Business Lessons From Other People’s Jobs

My friend Patrick O’Shaughnessy is a professional investor with a book club. A while ago he sent his club an email with his favorite books of the year.

“Consistent with my belief that it is more productive to read around one’s field than in one’s field, there are no investing books on this list,” it read.

This is such a powerful concept.

Most of us spend too much time in the bubble of our own professions, unaware of how much there is to learn from other fields. A lot of jobs fall under the category of “trying to figure out what other people want,” so many ideas from one field transfer to another.

Here are a few takeaways from various professions that are relevant to business and investing.

Poet: Quality does not scale with the number of inputs. You can make a more powerful point in 10 words than you can 10,000.

Doctor: The cumulative effects of small daily habits – both good and bad – add up to something enormous over time.

Politician: The winner is not always the most accurate, but the most persuasive.

Lawyer: No argument is ever 100% air tight.

Pilot: Ninety percent of the job is uneventful to the point of automation; ten percent of the job is terrifying and requires complex skills and a flawlessly calm demeanor.

Accountant: You can lie more easily with numbers than you can with words. People associate numbers with math, and math with facts, leading them to be more gullible with numbers than they are when confronted with words alone.

Gambler: Bet when others think the odds of success are low (that’s where there’s big payoffs) but be able to survive when those other people are right most of the time.

Dietician: Solutions to problems can be shockingly simple; Getting people to adhere to simple solutions can be shockingly difficult.

Engineer: Break down a complex problem into its simplest series of steps.

Therapist: What people present to the world is a tiny fraction of what’s going on inside their head.

Biologist: All environments change, and the best protection against those changes is the ability to adapt.

Pediatrician: You don’t know how important communication is until your customers are incapable of talking to you.

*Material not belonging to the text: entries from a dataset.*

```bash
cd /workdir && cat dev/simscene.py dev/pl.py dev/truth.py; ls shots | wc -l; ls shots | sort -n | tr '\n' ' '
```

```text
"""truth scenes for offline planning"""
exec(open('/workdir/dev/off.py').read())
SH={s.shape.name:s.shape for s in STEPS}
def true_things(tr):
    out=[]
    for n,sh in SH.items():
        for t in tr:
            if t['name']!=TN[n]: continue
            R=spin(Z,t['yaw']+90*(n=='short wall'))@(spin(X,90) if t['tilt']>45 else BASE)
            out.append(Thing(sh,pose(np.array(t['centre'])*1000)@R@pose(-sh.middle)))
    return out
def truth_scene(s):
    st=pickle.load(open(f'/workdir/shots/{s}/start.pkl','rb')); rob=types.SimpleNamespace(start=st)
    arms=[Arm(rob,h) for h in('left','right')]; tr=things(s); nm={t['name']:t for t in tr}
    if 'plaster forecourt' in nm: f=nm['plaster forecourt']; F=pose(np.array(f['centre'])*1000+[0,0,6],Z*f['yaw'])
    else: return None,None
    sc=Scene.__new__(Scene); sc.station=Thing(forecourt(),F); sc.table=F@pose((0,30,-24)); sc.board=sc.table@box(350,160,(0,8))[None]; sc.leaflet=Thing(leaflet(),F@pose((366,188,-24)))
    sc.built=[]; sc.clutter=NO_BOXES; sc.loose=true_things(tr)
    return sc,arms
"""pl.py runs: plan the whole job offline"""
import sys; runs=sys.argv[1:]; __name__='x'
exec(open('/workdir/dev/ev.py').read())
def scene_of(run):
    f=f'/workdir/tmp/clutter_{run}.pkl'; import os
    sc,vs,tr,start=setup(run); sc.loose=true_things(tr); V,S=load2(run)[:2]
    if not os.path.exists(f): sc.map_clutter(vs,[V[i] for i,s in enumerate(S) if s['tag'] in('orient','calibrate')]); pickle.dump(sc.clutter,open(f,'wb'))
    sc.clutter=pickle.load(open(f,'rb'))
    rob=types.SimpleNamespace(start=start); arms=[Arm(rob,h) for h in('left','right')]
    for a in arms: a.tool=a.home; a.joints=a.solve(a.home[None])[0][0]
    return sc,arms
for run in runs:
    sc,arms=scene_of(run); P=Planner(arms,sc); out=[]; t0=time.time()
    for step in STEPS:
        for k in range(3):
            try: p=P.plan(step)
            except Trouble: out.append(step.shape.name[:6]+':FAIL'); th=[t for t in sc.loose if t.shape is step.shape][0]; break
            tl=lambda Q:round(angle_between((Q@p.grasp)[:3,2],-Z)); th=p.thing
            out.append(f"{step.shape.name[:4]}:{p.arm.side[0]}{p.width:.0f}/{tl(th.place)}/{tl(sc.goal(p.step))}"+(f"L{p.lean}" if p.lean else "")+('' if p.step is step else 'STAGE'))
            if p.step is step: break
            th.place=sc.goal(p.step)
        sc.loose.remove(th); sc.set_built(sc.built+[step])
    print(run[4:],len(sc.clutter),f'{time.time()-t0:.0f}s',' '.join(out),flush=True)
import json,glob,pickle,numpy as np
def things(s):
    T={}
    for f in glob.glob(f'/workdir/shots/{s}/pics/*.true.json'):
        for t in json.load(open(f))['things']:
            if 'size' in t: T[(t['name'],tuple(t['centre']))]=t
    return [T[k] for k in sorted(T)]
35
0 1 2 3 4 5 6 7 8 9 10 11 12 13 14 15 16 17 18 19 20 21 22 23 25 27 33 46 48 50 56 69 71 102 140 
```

Banker: The combination of leverage and a momentum can make ordinary people look extraordinarily talented.

Psychologist: People are amazingly good at convincing themselves of things that are untrue but justify unpleasant parts of their lives.

Financial advisor: People think they want expert advice, but what they really want is advice that sounds like something an expert would say.

Cop: By the time people get caught they’ve probably committed a crime dozens, maybe hundreds, of times. The bad behavior you hear about is a small fraction of the bad behavior that occurs.

Cab driver: Nothing teaches the concept customer acquisition cost better than driving across town to pick someone up for a $4 fare.

Construction worker: You cannot argue with physics.

Waiter: Incentives are powerful when your pay depends on the ability to satisfy customers this moment.

Customer service rep: Patience often stops short of the ability to realize how difficult other people’s jobs are.